In questi casi, non si tratta di mettere in discussione la capacità di un single di essere un buon genitore — molti lo sono e lo saranno — ma di interrogarsi su perché la legge consenta loro di adottare solo bambini stranieri e non italiani. Anzi, diciamolo chiaramente: ci sono persone single che, per maturità, equilibrio e preparazione, potrebbero garantire un ambiente molto più adeguato di certe coppie non consapevoli. Ma allora, perché questa apertura vale solo per i bambini stranieri?
Non è una questione di numeri
Questa sentenza non apre davvero a un cambiamento culturale sull’adozione, ma solo a una maggiore “flessibilità” procedurale, motivata dal calo delle domande. Ma davvero pensiamo che il problema dell’adozione sia solo numerico?
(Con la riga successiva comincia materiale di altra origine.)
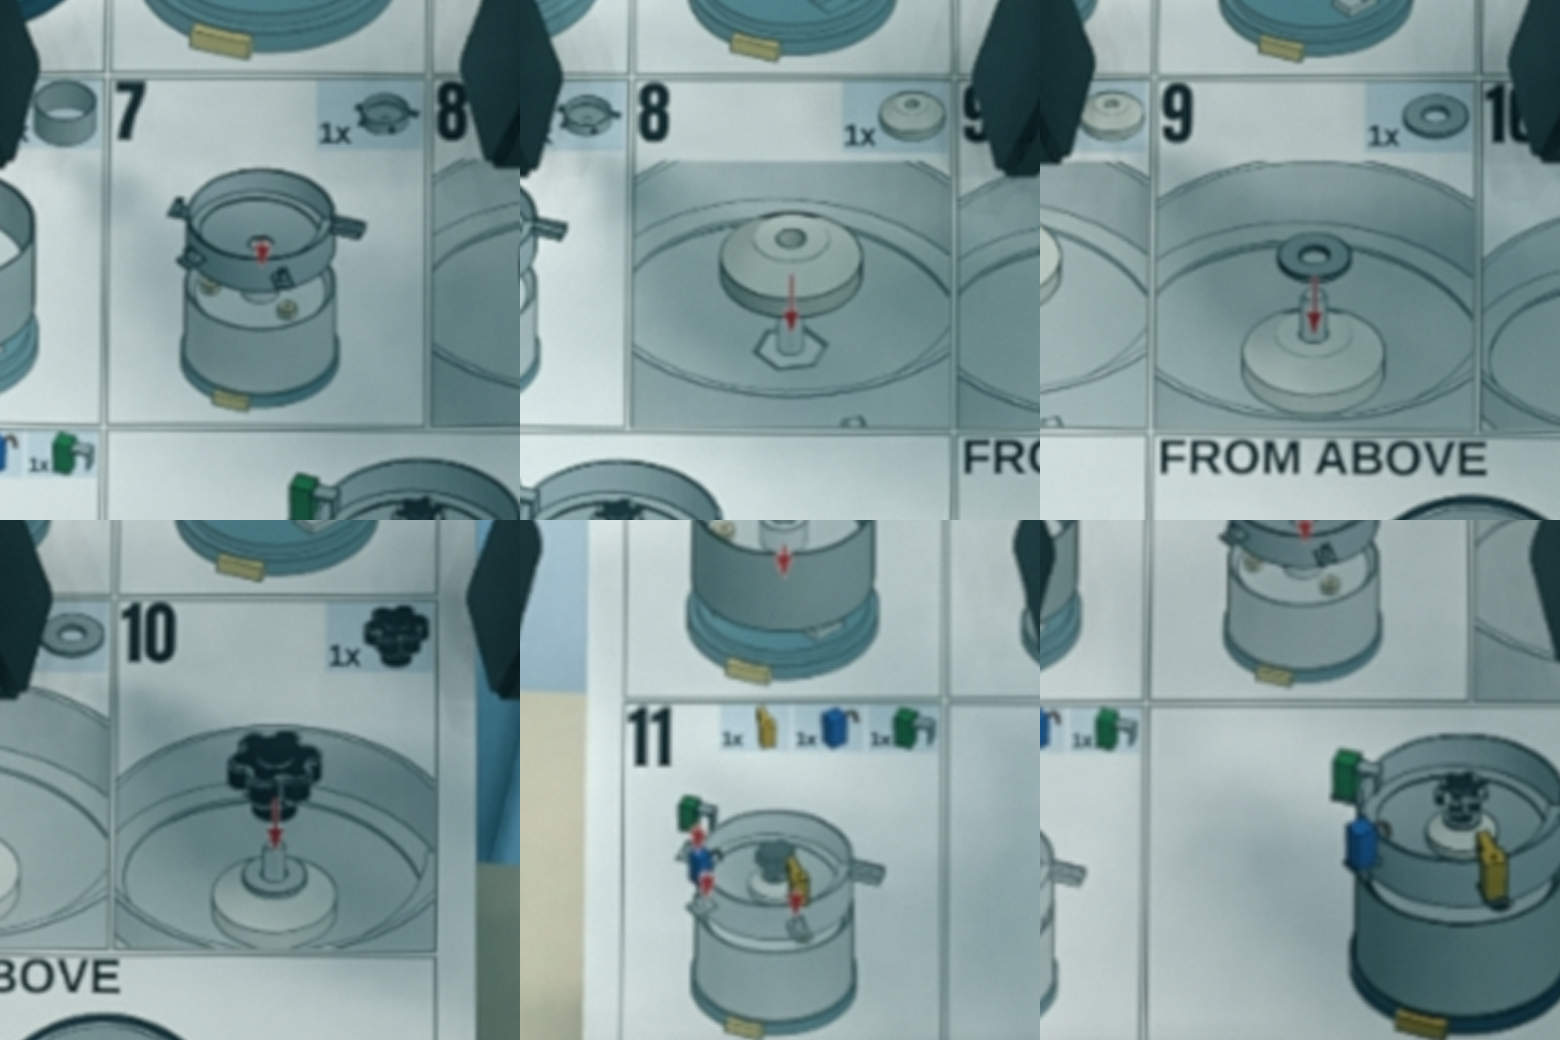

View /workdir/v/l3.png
I dati continuano a dirci che le coppie disponibili all’adozione sono comunque molte più dei bambini dichiarati adottabili. Non è una questione di numeri, ma di visione. L’adozione non è un atto riparativo nei confronti di un adulto che desidera un figlio, ma una responsabilità enorme nei confronti di chi ha già perso una famiglia. Non basta allargare la platea dei genitori. Serve ripensare radicalmente il modo in cui pensiamo l’adozione: dal punto di vista dei figli, non degli adulti.
Altri elementi critici da considerare
1. Il richiamo all’interesse dell’adulto
La Corte, pur dichiarando che “l’interesse del minore resta prioritario”, dedica molto spazio all’interesse del singolo adulto a diventare genitore. Si rischia di legittimare sempre di più il diritto dell’adulto, invece di chiederci se quell’adulto sia davvero la risposta giusta per quel bambino. È il rovesciamento del principio base dell’adozione.
2. Un canale parallelo per l’adozione internazionale
L’apertura ai single potrebbe trasformare l’adozione internazionale in una sorta di “canale parallelo” per chi non rientra nei criteri dell’adozione nazionale.
3. Adozione ai single: può un single essere un nucleo familiare?
Dal punto di vista legale e sociale, sì. Ma se guardiamo alla questione dal punto di vista del bambino, la risposta non può essere così netta. Stiamo parlando di minori che portano con sé esperienze complesse, a volte devastanti.
Adozione ai single: non un percorso solitario
Un single può offrire amore, dedizione, presenza. Ma chi tiene quando quel single crolla, si ammala, si stanca? Chi aiuta nei momenti in cui il figlio adottivo mette alla prova, rifiuta, esplode? Chi fa da rete quando la solitudine educativa si fa sentire con forza? Questi bambini hanno bisogno non solo di un affetto individuale, ma di una rete di cura, di più voci, di più braccia, di più sguardi. Il problema, dunque, non è la condizione di essere single, ma la tenuta complessiva del progetto adottivo. Io credo che un single possa essere un nucleo familiare, ma solo se c’è molto altro attorno. L’adozione non può essere affrontata come un percorso solitario, né può essere la soluzione alla solitudine dell’adulto. Deve essere un progetto costruito a partire dai bisogni di chi verrà accolto, non dai desideri di chi accoglie.